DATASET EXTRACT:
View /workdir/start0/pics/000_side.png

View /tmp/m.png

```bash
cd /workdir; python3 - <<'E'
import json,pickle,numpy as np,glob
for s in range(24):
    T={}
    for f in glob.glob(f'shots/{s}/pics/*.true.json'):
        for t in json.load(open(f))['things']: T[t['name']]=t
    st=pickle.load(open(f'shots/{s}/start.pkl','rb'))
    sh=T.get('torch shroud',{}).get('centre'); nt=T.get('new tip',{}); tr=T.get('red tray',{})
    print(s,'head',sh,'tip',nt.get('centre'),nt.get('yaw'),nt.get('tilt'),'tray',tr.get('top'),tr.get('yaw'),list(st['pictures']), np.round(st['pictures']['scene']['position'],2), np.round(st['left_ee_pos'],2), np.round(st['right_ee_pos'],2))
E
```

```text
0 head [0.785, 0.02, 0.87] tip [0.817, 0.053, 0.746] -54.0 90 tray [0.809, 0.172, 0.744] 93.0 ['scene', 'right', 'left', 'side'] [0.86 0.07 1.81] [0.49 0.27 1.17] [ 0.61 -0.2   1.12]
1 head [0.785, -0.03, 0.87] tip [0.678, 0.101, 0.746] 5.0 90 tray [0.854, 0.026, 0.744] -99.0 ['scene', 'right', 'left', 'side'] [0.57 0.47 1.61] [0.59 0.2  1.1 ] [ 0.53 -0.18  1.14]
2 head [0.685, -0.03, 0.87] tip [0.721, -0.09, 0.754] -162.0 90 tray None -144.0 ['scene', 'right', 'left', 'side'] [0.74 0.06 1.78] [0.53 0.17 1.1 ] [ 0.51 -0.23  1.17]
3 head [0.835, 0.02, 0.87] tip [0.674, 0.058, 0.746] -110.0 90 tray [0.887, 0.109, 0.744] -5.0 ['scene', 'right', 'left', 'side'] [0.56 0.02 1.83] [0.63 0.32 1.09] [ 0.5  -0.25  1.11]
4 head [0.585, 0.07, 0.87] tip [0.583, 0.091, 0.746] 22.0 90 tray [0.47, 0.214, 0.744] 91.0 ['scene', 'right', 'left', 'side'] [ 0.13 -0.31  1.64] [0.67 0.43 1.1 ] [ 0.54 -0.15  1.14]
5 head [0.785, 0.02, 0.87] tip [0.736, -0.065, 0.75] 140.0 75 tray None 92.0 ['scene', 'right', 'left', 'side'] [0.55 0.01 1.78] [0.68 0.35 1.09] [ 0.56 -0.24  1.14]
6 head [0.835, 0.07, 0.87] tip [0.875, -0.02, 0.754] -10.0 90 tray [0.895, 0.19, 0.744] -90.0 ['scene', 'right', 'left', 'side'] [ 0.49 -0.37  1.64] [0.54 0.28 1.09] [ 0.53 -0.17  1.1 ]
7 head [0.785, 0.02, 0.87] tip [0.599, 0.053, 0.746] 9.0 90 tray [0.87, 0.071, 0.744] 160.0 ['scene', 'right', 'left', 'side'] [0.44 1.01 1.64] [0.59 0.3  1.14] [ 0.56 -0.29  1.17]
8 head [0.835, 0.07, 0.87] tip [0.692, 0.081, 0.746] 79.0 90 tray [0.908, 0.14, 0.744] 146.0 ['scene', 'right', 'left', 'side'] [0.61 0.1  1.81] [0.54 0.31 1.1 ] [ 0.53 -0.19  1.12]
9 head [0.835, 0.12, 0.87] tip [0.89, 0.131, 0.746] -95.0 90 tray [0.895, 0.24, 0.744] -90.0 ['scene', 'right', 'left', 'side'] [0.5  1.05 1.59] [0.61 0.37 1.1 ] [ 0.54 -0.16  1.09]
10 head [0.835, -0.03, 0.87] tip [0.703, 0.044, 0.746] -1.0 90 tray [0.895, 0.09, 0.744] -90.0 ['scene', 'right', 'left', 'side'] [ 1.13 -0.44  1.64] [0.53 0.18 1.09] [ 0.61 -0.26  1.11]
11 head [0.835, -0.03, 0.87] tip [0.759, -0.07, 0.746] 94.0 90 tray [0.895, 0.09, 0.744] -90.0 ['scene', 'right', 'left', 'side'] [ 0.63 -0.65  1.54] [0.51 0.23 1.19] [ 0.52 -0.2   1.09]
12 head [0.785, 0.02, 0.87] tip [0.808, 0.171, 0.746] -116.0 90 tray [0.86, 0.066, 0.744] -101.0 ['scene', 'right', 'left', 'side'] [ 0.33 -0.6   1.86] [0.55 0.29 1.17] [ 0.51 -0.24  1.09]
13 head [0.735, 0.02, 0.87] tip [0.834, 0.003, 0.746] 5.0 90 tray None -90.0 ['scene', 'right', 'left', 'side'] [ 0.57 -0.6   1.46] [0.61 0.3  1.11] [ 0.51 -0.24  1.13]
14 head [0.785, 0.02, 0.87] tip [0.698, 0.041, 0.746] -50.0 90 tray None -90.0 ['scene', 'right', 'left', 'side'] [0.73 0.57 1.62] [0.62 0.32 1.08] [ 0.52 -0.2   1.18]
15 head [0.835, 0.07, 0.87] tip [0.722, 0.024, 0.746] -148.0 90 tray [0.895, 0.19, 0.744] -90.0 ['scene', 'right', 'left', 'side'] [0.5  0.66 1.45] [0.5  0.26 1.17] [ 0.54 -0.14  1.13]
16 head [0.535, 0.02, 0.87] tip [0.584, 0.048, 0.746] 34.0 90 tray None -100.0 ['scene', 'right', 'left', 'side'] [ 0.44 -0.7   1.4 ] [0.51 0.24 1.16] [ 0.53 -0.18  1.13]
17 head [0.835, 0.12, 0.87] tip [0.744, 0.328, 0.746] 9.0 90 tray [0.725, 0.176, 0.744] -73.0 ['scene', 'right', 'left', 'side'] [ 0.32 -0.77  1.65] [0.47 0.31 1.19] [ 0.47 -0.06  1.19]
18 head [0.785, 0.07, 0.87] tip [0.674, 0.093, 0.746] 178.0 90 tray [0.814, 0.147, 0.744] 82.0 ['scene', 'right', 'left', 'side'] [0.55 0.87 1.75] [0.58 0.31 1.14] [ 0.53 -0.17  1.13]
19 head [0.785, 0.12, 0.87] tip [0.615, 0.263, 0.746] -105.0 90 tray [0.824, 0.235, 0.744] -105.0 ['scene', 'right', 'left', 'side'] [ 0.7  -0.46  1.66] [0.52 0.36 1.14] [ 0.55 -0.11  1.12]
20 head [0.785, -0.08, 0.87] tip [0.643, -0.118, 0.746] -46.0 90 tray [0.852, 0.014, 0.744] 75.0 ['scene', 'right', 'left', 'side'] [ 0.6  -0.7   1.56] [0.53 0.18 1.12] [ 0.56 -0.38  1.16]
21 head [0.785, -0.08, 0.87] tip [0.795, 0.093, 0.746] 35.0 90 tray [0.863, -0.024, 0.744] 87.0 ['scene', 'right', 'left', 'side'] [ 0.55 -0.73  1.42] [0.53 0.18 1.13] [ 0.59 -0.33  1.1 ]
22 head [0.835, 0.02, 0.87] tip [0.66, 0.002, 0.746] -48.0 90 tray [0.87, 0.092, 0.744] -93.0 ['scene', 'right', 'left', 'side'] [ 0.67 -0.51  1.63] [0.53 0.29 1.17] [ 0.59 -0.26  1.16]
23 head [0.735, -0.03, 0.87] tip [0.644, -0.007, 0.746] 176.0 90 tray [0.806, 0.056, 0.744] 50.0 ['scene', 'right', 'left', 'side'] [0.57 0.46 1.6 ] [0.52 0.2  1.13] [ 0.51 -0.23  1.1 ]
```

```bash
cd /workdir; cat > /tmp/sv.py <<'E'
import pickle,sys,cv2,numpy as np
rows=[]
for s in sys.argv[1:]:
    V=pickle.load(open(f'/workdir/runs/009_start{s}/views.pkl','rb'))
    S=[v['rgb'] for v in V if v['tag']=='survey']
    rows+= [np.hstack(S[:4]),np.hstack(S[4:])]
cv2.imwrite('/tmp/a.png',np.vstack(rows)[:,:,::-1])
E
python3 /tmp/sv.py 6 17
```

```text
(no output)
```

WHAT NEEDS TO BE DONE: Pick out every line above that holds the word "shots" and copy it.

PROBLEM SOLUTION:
    for f in glob.glob(f'shots/{s}/pics/*.true.json'):
    st=pickle.load(open(f'shots/{s}/start.pkl','rb'))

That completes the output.